Кира Измайлова Снежная дева
— А ты когда-нибудь сам Ее видел? — спросил один из мальчишек, что грелись у печки другого, постарше.
— Видел, конечно! — пренебрежительно ответил тот. — Сто раз. Точно тебе говорю, Она и сейчас там, снаружи. Слышишь, как воет вьюга?
— А вдруг Она войдет сюда? — поежился младший. Ему было лет восемь, и он шуровал кочергой в печке, заставляя угли разгореться поярче.
— Пусть попробует! — ответил старший, лет тринадцати на вид. — У нас тут вон как печка натоплена, Она сразу и растает!
— А я… а я… — расхрабрился тот. — Я могу взять кочергу и проткнуть Ее! Тогда ведь она тоже растает, правда?

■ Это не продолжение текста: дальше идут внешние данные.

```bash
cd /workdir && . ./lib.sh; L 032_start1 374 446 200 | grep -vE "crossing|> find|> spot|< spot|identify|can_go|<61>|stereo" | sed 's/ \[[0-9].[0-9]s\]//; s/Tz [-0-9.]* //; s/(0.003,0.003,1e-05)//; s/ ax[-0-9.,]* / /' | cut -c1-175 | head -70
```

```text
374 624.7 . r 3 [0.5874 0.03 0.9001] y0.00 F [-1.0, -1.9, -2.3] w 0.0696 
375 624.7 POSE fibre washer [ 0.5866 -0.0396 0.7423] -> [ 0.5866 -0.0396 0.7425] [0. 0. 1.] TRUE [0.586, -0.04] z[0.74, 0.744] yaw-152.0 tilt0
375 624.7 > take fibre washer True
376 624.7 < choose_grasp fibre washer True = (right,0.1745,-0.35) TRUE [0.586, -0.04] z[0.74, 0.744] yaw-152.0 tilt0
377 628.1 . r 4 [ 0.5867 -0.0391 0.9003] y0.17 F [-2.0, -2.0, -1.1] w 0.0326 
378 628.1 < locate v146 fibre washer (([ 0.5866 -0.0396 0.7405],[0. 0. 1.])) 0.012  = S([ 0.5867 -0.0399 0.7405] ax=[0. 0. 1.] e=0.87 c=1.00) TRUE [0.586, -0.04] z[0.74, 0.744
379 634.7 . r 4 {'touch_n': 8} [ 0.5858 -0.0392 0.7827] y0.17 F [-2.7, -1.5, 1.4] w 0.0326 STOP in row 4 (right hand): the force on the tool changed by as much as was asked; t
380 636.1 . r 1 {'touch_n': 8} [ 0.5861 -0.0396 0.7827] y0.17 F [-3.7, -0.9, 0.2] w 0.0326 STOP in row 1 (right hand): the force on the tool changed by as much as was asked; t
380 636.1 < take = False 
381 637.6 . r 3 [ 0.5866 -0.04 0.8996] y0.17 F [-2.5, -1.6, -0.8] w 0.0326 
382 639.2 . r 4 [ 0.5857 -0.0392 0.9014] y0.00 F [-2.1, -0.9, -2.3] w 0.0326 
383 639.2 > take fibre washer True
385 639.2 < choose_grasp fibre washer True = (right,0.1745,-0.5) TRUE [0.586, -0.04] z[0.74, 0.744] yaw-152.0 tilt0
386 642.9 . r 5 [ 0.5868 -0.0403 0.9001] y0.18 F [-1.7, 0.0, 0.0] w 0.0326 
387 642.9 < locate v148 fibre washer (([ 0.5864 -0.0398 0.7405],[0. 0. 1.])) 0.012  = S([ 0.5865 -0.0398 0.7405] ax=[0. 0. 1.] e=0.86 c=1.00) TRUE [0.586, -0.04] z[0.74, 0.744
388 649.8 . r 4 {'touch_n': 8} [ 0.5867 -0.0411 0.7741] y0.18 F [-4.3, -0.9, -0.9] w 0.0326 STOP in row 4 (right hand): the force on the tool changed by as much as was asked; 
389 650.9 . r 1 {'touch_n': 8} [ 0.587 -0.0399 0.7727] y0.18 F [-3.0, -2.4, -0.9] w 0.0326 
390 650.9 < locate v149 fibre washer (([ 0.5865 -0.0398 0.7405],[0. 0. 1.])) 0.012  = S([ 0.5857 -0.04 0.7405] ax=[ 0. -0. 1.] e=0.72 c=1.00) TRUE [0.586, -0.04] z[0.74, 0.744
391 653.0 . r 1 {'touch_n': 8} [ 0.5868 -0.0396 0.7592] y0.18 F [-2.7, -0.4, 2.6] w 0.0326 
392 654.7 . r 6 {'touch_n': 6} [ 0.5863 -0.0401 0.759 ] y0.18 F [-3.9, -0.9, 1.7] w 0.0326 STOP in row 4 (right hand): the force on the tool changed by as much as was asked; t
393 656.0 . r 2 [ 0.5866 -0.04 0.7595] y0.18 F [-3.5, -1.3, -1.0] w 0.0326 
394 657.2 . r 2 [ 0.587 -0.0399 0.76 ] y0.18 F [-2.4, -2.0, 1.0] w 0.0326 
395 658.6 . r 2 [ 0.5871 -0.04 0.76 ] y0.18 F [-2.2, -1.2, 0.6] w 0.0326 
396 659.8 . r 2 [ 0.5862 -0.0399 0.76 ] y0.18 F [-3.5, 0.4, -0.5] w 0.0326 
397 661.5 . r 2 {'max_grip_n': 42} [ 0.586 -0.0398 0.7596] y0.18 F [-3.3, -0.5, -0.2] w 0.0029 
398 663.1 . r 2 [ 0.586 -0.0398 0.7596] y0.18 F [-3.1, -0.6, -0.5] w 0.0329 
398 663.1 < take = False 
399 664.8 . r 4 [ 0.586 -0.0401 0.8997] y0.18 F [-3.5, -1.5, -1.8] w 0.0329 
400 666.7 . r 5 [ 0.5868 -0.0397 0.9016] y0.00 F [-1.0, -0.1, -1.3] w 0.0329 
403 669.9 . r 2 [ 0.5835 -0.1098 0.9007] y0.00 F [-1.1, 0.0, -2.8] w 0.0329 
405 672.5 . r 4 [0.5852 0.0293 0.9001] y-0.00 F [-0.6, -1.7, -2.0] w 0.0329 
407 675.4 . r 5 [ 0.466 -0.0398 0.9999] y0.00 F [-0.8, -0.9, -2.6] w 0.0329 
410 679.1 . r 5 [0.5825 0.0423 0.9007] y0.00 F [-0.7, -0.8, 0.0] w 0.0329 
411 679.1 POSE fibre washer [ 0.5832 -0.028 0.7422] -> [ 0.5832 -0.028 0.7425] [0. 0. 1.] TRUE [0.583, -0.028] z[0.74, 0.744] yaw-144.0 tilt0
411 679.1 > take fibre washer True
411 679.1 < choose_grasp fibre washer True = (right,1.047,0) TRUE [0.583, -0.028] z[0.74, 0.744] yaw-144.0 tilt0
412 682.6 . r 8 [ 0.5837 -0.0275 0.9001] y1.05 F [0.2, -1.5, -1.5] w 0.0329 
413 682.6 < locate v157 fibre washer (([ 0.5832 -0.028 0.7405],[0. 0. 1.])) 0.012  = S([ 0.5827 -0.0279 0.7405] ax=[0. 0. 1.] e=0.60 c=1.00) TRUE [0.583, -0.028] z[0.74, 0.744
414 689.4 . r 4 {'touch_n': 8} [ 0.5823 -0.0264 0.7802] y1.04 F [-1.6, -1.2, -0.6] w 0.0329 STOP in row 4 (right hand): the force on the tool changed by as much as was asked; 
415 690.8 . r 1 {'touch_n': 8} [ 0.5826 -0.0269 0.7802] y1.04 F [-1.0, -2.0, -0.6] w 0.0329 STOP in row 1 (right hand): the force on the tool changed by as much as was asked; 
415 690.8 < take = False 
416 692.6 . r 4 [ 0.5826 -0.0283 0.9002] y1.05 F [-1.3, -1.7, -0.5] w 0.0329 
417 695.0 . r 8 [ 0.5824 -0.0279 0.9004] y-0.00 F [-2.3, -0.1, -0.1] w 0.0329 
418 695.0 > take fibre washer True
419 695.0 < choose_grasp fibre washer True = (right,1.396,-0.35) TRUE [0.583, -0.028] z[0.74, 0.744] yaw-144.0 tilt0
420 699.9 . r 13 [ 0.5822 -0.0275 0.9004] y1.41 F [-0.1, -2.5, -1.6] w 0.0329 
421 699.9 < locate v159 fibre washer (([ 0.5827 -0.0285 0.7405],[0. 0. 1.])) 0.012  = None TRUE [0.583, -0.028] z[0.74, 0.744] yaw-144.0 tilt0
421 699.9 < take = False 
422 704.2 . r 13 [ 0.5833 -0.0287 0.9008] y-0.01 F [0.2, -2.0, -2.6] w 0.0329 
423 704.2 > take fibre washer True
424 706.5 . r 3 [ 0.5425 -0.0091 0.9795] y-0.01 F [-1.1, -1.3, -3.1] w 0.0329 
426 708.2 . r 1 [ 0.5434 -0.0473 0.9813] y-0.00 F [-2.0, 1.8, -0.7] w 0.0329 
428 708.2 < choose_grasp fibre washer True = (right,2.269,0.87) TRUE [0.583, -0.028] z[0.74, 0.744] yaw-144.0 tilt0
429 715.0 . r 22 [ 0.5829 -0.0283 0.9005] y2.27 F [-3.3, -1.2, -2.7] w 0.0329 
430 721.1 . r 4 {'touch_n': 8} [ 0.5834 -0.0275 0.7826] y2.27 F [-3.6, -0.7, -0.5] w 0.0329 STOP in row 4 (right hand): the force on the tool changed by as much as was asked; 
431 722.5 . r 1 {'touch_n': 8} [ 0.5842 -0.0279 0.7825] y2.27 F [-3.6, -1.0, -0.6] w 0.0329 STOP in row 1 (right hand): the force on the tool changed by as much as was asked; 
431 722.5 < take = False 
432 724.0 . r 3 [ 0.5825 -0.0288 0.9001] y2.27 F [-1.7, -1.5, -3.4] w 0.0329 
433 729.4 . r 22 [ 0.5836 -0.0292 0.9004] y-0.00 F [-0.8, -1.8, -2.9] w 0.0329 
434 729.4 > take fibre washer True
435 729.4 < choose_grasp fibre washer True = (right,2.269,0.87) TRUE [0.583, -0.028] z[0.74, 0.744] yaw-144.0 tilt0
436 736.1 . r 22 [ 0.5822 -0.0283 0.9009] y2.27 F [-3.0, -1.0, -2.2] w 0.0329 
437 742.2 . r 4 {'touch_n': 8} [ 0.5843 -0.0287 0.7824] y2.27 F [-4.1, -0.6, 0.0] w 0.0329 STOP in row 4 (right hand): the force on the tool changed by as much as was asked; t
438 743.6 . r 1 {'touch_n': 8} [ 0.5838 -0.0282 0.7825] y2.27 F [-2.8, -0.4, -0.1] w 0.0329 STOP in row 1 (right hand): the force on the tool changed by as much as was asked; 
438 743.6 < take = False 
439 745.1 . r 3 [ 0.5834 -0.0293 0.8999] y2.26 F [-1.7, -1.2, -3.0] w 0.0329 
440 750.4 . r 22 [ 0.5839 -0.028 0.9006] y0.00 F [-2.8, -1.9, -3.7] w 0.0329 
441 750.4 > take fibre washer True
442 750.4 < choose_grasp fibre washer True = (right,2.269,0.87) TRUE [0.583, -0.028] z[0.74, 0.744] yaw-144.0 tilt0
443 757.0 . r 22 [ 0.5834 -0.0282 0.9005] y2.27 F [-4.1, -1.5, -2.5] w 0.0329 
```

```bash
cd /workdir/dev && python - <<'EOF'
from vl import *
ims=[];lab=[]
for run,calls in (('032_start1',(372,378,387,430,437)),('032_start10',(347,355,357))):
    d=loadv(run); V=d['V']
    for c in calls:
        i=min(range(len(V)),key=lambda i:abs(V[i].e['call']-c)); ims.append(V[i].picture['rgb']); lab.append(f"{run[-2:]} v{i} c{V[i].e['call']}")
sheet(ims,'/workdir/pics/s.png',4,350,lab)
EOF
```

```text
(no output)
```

Третий мальчик, забравшийся на подоконник с ногами, молча смотрел в окно. Он был сегодня наказан, и братьям запретили разговаривать с ним, но сам он не удержался.
— А я бы, — сказал он, разглядывая замысловатые ледяные узоры на стекле, в которых причудливо отражались отсветы огня, — я бы взял и обнял Ее покрепче. Я слышал, как взрослые говорили, что от такого женщины разом тают!
— А тебя никто и не спрашивал, — фыркнул старший брат, которому тоже доводилось слыхать нечто подобное.
Порыв ветра швырнул в окно такой снежный заряд, что стекло задребезжало.
— Ложитесь-ка спать! — велел старший, которому сделалось вдруг не по себе. — А я за печкой досмотрю…
— Это Она, наверно, услышала и рассердилась… — тихонько сказал младший, живо забираясь в кровать, которую делил со средним братом. Тот промолчал, устроился с краю, так, чтобы видеть окно.
— Глупости всё это, — буркнул старший. — Сказки!
— Но ты же сам сказал, что сам сто раз Ее видел!
— Почудилось, — отмахнулся тот и проверил, не пора ли закрывать вьюшку. Закрыл, улегся — втроем им было уже тесно на кровати, и старшему сколотили отдельный топчан, — задул свечу. — Спать давайте, не то всё матери расскажу!..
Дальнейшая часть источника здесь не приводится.